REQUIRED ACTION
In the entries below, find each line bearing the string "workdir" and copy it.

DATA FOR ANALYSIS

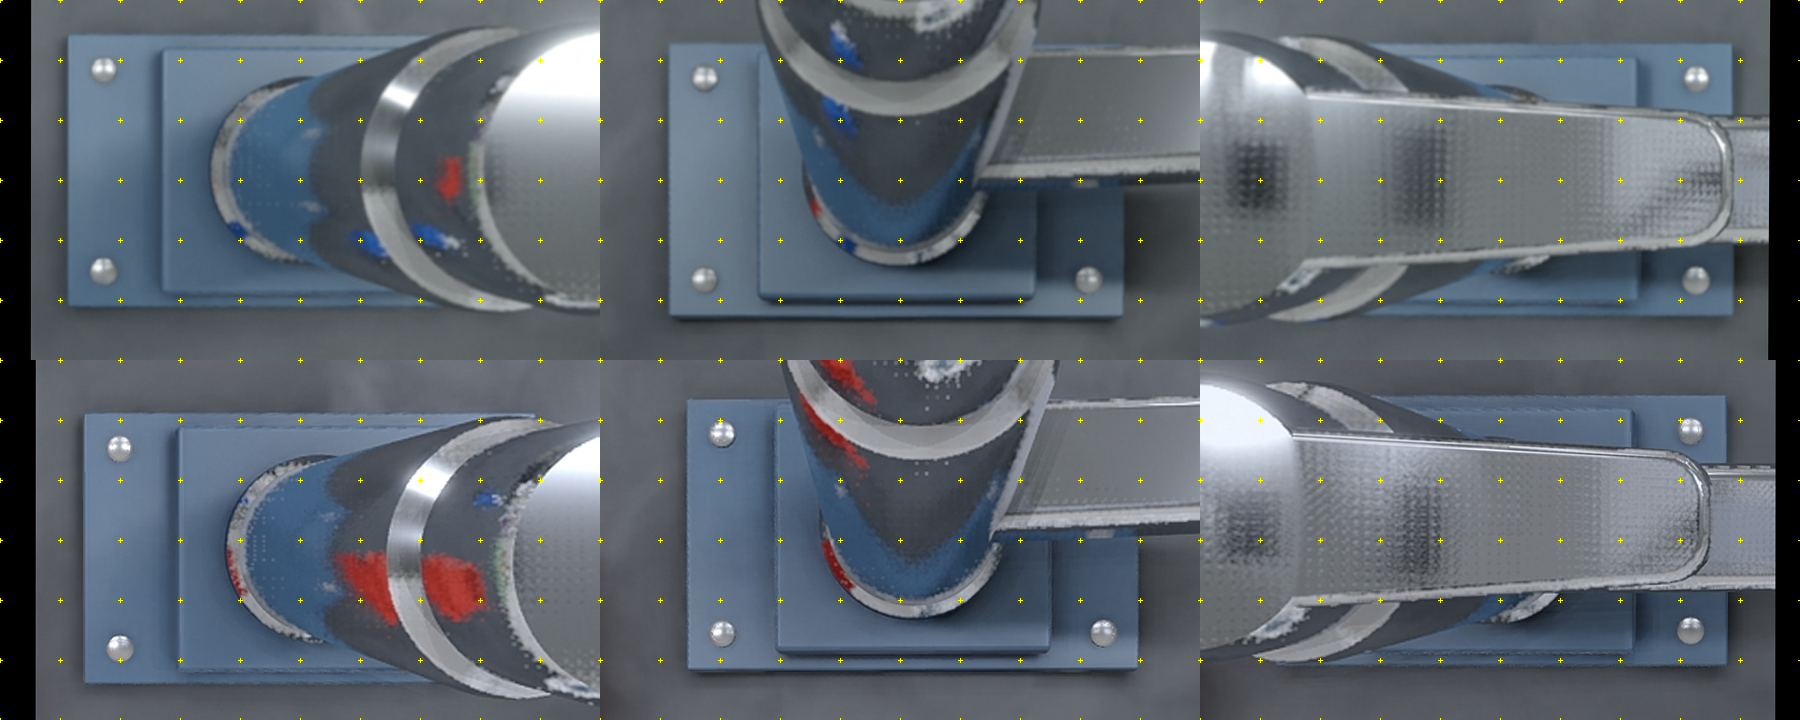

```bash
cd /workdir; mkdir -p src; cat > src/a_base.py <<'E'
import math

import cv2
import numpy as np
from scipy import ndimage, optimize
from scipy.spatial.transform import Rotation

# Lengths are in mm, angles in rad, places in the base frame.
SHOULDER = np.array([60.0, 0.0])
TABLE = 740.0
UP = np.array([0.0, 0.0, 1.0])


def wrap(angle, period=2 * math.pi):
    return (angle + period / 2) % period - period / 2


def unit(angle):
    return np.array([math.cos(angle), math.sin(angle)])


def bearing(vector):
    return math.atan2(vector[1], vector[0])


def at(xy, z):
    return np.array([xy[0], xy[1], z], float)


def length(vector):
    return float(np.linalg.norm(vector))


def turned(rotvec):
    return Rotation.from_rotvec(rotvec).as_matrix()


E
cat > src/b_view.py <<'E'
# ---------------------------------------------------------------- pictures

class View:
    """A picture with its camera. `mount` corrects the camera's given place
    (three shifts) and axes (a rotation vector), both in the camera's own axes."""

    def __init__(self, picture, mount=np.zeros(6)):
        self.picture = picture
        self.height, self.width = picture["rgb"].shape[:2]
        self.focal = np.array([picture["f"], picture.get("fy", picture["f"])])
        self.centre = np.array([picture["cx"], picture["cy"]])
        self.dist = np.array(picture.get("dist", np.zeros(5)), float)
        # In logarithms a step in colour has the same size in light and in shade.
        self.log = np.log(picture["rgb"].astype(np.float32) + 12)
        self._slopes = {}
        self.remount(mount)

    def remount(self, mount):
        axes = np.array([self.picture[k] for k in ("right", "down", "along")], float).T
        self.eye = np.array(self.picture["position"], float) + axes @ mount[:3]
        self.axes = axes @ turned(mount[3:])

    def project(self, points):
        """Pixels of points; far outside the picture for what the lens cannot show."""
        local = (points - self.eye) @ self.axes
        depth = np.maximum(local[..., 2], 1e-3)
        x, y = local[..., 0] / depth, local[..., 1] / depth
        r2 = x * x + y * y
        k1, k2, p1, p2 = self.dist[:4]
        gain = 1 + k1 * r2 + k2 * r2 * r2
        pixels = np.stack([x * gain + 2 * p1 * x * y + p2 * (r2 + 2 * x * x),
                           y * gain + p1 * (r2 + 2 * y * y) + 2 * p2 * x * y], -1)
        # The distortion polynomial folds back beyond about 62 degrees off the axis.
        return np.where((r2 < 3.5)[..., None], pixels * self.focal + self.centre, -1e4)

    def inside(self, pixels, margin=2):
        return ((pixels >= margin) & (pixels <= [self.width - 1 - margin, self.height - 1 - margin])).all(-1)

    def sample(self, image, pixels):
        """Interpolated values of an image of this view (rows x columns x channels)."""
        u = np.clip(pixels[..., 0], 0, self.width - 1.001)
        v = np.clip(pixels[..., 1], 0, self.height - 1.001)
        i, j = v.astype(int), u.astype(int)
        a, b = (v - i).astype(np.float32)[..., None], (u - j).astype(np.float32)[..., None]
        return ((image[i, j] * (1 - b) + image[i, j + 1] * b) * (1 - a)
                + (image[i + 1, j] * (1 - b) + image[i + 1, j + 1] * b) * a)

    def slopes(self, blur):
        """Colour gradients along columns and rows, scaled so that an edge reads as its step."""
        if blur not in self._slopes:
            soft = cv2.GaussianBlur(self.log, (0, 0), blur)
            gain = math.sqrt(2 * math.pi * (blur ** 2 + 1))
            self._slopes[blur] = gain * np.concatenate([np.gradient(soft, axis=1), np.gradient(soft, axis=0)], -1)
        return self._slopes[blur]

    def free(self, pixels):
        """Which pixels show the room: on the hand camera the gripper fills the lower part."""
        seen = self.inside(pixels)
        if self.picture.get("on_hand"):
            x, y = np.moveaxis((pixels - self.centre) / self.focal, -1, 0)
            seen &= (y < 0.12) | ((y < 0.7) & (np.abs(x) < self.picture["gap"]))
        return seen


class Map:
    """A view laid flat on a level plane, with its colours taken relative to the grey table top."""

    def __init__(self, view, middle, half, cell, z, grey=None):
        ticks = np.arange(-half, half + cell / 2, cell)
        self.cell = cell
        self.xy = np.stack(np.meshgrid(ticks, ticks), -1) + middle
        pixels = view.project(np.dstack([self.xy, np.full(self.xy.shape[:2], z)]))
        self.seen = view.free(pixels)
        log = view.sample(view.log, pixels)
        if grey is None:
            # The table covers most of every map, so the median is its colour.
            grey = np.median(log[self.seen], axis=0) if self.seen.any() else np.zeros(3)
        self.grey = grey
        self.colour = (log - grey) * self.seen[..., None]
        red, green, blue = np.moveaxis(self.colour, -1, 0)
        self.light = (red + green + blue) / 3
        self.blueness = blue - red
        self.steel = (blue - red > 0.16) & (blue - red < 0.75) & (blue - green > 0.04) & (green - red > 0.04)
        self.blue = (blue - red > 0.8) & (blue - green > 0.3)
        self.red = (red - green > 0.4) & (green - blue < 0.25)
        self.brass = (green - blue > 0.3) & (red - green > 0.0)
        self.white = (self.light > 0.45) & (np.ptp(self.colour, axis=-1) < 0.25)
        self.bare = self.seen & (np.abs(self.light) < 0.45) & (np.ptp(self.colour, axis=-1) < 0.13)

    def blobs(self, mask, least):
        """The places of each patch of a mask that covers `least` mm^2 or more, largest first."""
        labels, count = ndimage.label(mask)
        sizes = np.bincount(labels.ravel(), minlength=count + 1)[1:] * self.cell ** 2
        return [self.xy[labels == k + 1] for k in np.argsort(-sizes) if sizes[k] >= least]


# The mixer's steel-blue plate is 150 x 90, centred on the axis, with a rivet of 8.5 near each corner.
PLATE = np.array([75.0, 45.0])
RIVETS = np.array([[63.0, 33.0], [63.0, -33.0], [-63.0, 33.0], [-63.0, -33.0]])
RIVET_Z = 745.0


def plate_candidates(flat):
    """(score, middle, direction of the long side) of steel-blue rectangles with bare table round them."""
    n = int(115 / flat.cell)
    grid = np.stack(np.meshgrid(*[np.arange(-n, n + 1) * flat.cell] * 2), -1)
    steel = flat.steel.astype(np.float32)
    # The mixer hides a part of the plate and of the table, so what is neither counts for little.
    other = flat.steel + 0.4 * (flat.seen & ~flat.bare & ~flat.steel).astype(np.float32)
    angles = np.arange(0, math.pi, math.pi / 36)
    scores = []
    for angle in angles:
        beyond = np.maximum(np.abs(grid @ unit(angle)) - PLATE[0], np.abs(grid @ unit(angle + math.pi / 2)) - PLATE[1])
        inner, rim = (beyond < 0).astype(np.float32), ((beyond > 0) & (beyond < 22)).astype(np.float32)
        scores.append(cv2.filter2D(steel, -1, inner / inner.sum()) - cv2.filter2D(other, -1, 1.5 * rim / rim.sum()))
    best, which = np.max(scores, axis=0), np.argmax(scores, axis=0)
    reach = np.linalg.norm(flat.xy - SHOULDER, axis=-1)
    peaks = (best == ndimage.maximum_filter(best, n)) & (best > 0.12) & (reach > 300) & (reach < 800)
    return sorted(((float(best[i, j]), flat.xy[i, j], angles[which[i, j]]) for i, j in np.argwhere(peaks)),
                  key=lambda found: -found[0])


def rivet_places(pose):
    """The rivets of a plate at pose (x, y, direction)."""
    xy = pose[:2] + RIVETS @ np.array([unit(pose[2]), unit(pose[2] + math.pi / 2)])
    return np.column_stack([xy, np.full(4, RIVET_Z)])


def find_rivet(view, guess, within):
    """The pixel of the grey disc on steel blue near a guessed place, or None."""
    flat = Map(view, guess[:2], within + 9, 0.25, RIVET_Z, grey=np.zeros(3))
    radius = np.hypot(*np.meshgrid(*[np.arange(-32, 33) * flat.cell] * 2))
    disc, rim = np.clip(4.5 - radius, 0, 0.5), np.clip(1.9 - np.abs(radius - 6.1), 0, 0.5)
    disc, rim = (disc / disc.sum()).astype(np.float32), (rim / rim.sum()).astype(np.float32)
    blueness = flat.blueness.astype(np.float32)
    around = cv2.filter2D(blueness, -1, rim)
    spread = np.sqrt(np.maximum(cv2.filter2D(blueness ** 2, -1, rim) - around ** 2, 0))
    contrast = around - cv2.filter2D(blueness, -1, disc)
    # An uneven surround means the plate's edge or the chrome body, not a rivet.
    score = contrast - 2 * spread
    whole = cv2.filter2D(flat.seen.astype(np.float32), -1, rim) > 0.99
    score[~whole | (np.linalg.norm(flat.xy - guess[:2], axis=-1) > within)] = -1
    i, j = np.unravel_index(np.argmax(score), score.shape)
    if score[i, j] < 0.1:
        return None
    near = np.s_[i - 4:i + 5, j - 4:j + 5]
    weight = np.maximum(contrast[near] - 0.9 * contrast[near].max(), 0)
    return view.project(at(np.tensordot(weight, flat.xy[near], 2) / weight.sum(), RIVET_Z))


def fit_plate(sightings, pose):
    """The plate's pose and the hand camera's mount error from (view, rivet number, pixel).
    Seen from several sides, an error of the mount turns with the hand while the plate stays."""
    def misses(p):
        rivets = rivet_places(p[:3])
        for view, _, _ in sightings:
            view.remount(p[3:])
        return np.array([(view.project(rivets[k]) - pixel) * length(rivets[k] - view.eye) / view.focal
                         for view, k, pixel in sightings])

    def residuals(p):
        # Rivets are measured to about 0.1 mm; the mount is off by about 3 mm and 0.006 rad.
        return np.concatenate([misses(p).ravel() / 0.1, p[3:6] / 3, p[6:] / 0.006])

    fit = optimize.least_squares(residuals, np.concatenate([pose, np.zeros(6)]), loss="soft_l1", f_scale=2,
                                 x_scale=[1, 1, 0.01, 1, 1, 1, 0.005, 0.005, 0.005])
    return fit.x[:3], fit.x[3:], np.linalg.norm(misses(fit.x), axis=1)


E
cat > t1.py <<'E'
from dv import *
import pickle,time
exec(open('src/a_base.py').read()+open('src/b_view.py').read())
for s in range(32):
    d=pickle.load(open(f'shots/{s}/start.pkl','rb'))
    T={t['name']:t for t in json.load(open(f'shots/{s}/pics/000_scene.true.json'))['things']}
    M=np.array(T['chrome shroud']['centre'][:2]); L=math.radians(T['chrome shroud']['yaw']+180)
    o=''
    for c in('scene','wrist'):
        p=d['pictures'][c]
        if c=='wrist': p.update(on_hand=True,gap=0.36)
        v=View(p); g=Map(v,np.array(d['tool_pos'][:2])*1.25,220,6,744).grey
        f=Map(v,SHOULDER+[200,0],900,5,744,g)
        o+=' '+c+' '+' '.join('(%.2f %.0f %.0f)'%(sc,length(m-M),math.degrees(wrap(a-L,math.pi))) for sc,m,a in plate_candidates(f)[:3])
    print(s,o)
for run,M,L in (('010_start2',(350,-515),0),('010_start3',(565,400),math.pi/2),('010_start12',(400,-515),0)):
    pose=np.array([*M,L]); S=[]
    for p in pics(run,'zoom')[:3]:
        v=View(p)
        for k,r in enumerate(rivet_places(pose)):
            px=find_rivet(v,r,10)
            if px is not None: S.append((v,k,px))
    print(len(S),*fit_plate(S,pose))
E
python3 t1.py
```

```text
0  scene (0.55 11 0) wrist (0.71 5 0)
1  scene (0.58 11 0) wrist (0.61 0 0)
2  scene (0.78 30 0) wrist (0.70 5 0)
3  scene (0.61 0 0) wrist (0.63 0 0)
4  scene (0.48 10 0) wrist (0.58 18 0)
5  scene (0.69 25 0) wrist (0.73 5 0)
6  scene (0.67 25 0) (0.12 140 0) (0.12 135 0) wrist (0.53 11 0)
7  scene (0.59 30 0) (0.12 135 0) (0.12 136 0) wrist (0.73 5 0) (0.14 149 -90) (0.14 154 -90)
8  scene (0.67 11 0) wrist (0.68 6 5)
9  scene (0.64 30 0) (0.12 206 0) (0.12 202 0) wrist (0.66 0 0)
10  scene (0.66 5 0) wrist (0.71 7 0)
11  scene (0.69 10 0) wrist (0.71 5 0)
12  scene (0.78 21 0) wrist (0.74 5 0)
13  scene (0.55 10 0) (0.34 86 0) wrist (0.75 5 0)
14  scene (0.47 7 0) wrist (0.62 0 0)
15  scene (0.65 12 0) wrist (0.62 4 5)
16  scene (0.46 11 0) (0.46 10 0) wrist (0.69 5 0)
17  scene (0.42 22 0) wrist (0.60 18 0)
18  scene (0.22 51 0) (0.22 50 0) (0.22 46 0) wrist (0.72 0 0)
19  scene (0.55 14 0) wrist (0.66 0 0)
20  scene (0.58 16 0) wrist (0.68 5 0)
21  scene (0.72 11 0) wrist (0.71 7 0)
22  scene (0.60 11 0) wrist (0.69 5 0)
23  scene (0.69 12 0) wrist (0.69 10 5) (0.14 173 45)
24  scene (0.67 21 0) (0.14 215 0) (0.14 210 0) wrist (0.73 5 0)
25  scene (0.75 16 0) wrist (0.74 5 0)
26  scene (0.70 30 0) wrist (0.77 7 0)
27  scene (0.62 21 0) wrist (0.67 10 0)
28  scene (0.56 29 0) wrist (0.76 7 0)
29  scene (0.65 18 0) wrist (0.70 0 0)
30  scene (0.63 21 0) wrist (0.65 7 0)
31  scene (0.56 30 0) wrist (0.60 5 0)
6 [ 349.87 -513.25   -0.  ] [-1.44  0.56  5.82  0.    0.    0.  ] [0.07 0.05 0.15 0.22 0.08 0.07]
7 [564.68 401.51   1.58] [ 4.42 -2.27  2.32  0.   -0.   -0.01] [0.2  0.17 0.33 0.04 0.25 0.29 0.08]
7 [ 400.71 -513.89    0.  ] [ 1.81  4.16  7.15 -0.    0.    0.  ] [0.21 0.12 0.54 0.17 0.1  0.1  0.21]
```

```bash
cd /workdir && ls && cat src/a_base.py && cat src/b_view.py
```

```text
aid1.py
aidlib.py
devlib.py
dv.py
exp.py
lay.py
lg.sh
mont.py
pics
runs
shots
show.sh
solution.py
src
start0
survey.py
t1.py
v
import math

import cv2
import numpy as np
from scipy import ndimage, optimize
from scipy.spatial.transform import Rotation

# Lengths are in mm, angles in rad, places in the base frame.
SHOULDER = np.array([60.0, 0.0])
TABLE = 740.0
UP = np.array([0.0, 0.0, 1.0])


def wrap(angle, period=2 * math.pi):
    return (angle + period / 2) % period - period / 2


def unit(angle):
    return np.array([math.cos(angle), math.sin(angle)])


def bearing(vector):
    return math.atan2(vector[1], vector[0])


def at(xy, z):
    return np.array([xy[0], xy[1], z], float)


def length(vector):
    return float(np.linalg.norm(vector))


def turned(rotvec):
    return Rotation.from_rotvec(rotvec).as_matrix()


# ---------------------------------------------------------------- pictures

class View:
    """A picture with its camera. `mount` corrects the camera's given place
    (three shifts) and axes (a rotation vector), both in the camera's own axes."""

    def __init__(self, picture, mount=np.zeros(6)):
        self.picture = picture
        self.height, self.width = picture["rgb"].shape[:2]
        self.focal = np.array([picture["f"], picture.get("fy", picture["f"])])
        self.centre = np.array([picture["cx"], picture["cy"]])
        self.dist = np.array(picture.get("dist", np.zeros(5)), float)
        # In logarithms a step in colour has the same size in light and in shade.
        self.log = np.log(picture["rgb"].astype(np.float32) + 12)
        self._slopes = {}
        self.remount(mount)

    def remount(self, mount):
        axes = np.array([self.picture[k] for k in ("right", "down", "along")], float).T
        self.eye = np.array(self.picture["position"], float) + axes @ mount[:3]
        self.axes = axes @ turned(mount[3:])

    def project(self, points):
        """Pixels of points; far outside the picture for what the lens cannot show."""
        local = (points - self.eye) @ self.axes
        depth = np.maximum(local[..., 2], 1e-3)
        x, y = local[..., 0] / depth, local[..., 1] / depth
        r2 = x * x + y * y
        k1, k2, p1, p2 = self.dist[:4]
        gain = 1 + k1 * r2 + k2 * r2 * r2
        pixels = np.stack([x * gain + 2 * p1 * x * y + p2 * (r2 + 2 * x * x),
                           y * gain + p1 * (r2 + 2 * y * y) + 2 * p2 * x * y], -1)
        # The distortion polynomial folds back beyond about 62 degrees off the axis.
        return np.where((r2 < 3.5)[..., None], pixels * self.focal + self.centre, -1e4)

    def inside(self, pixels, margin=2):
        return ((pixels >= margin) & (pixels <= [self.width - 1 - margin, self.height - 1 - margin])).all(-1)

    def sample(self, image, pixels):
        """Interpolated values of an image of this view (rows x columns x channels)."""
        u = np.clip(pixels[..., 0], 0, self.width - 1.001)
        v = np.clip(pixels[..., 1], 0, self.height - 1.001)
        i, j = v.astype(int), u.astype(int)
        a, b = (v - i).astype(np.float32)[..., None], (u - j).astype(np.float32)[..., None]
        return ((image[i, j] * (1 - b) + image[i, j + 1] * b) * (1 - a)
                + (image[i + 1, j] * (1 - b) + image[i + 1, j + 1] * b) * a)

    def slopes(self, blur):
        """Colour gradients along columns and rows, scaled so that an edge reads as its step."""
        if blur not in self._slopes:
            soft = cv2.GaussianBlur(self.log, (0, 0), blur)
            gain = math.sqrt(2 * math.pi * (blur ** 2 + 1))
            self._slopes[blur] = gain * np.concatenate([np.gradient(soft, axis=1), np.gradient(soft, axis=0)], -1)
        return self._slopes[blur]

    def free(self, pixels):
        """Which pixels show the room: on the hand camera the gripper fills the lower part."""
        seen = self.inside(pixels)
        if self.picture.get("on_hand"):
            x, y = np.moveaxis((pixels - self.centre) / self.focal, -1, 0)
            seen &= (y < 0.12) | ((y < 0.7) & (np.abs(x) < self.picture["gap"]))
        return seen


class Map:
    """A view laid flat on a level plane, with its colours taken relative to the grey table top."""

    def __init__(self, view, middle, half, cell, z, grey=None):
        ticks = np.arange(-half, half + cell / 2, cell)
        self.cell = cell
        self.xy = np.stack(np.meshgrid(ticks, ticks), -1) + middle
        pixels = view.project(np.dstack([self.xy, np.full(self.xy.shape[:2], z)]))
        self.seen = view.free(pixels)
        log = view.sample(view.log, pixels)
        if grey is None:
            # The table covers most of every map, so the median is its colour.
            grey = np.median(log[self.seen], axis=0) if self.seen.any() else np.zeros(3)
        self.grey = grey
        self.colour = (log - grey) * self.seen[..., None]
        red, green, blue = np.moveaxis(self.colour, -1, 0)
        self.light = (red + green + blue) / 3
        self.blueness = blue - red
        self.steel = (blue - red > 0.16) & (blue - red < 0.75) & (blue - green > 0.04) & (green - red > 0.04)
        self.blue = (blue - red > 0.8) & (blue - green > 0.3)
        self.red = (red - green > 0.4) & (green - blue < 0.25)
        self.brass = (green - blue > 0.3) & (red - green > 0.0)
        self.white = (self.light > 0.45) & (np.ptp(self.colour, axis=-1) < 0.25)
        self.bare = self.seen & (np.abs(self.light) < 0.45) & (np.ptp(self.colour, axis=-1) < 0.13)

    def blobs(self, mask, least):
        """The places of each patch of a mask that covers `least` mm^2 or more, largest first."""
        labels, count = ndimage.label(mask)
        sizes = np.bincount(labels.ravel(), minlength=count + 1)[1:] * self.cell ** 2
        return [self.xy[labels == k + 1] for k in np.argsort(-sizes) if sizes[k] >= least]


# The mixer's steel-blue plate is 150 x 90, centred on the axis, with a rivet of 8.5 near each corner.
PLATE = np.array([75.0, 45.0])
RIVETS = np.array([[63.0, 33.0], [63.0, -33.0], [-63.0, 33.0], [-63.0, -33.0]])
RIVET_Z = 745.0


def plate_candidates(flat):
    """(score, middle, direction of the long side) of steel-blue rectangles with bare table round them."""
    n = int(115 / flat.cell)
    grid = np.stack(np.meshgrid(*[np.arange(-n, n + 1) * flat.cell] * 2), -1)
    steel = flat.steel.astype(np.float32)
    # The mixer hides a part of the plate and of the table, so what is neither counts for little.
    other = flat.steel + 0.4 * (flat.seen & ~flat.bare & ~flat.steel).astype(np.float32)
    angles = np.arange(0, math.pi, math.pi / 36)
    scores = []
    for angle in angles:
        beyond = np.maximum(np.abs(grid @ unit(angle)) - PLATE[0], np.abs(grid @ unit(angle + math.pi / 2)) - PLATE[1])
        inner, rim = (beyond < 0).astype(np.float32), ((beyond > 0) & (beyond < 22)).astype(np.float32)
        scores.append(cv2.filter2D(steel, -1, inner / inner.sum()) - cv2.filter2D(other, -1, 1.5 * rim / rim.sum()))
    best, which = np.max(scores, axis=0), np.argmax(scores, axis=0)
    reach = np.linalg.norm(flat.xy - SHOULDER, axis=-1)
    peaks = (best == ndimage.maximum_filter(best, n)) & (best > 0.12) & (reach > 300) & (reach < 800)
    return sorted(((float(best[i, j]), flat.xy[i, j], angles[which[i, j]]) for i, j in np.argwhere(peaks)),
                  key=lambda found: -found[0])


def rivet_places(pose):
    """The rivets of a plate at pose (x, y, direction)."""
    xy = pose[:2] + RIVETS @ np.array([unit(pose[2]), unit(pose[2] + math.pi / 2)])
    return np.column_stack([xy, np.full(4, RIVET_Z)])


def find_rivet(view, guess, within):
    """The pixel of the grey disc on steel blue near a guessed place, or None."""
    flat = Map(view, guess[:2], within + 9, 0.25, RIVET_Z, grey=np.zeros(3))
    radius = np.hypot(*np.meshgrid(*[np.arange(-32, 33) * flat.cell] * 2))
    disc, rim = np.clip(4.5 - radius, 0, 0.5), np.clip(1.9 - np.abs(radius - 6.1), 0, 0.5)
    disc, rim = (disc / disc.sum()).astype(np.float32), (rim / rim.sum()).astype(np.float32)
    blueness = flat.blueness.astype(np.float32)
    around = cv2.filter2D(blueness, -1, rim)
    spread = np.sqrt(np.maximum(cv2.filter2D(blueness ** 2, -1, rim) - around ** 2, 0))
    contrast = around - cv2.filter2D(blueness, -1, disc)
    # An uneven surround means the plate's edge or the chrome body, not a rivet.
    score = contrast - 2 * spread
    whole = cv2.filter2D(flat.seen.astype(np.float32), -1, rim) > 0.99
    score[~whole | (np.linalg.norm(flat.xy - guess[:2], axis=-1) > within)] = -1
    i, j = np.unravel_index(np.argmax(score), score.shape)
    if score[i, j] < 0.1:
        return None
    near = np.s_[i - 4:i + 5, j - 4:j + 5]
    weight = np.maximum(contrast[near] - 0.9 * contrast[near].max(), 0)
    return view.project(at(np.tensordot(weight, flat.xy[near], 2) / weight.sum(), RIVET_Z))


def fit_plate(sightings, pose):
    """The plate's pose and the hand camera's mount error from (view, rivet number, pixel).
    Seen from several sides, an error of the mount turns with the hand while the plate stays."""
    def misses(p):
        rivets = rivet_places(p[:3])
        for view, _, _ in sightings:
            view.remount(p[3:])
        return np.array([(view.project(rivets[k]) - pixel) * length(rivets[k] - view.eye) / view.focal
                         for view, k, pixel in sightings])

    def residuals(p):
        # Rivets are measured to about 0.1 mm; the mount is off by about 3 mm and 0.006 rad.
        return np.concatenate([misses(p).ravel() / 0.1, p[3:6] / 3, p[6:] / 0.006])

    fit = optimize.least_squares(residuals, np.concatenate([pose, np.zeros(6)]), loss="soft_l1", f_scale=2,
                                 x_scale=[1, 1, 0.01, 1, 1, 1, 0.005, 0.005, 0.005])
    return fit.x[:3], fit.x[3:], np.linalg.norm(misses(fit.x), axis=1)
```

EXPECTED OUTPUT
cd /workdir; mkdir -p src; cat > src/a_base.py <<'E'
cd /workdir && ls && cat src/a_base.py && cat src/b_view.py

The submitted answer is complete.